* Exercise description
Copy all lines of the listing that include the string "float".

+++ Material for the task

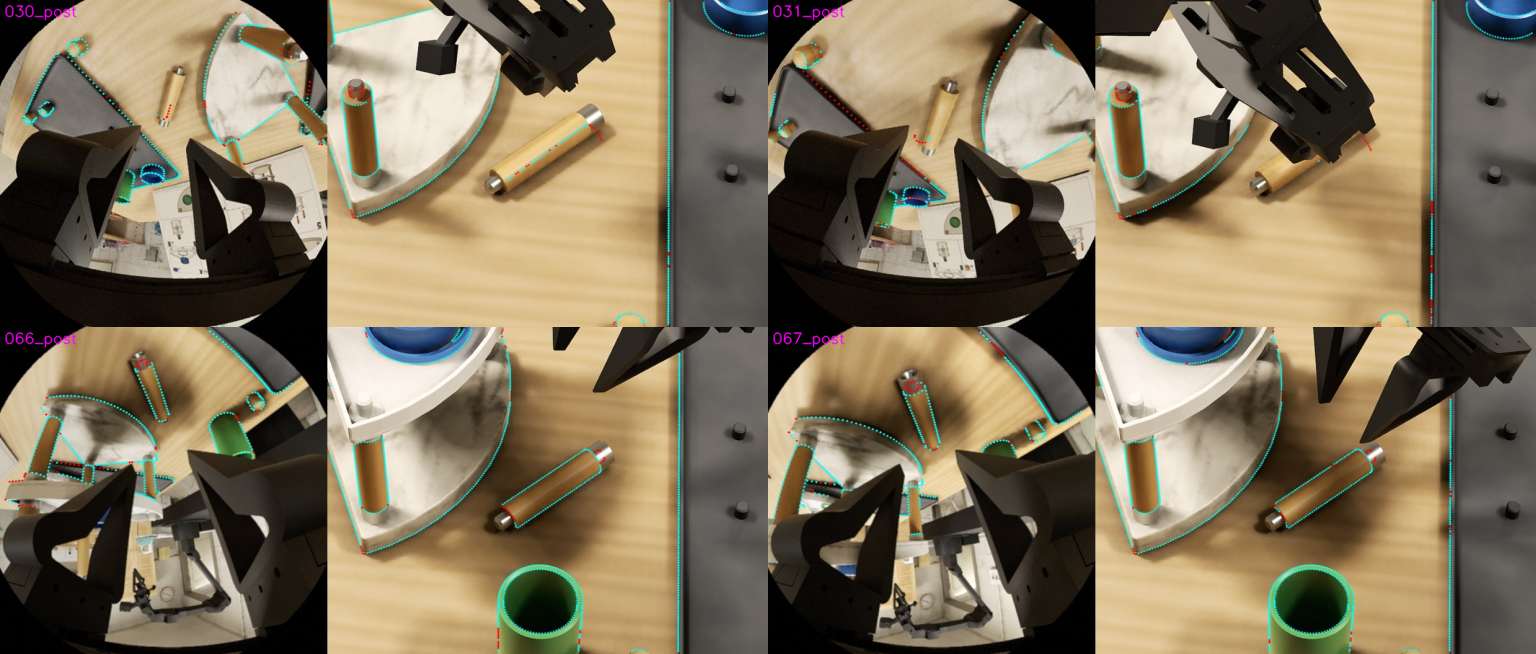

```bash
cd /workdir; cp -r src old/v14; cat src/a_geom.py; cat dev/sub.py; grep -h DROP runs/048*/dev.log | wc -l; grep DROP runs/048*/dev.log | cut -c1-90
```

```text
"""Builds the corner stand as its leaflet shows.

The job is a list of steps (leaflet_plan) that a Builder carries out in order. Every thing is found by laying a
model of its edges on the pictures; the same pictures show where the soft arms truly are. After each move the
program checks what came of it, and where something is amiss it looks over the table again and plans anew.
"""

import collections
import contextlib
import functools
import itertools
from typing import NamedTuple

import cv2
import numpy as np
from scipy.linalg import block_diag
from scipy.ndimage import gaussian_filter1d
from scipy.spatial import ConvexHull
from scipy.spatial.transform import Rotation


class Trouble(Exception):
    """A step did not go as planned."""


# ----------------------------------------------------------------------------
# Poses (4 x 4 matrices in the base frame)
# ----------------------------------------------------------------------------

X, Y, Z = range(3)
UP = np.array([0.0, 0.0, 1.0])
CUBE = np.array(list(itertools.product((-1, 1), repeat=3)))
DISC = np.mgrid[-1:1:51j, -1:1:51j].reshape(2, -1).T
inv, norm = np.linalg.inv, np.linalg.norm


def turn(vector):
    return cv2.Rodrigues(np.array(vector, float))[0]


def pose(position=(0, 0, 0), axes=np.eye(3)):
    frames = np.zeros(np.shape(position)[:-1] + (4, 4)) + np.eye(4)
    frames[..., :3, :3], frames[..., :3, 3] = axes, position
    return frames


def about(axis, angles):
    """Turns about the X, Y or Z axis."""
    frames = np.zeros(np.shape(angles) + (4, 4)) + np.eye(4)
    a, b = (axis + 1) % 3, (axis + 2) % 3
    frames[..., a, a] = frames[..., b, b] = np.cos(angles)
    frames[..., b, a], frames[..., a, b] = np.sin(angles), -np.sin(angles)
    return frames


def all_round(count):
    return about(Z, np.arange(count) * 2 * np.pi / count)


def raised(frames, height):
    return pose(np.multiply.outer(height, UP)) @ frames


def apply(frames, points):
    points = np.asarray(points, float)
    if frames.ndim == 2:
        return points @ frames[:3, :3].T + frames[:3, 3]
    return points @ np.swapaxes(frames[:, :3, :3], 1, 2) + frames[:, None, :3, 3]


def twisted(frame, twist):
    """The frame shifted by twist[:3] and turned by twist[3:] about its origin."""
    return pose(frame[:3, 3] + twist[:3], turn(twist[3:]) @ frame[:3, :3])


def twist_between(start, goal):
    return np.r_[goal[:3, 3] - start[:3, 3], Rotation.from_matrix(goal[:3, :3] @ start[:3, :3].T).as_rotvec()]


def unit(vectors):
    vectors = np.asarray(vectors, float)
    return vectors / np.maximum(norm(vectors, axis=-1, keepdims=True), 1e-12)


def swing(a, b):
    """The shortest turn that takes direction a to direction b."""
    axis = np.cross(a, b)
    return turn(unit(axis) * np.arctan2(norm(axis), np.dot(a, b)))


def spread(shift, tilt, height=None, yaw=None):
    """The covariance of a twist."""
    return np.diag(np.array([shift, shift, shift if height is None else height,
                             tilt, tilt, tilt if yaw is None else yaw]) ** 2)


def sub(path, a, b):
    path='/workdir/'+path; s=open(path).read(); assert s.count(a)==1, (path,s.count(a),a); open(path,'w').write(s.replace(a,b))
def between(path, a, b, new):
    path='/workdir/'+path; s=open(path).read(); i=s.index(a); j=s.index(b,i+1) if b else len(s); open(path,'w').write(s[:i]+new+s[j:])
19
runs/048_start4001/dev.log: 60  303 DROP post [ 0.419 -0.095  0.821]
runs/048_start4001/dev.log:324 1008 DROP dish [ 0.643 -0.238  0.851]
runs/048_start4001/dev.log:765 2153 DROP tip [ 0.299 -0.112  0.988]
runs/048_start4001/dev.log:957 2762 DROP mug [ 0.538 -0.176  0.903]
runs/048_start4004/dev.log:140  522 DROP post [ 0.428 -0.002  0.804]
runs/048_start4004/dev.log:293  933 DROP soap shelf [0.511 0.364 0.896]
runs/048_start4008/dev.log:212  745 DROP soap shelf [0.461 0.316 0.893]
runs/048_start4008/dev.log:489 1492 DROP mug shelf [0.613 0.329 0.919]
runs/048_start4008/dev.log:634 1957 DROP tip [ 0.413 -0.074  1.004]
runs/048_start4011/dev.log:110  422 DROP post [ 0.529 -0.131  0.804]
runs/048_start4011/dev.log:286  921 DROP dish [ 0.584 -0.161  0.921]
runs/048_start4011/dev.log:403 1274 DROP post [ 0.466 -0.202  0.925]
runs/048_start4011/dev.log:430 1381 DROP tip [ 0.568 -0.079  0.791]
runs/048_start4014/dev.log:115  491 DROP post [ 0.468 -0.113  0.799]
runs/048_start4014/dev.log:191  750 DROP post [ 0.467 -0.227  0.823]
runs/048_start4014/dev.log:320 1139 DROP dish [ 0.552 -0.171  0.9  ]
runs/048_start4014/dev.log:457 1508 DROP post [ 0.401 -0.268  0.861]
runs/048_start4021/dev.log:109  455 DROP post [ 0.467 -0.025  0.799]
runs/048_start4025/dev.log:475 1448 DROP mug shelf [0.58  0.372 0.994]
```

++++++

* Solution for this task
    return cv2.Rodrigues(np.array(vector, float))[0]
    points = np.asarray(points, float)
    vectors = np.asarray(vectors, float)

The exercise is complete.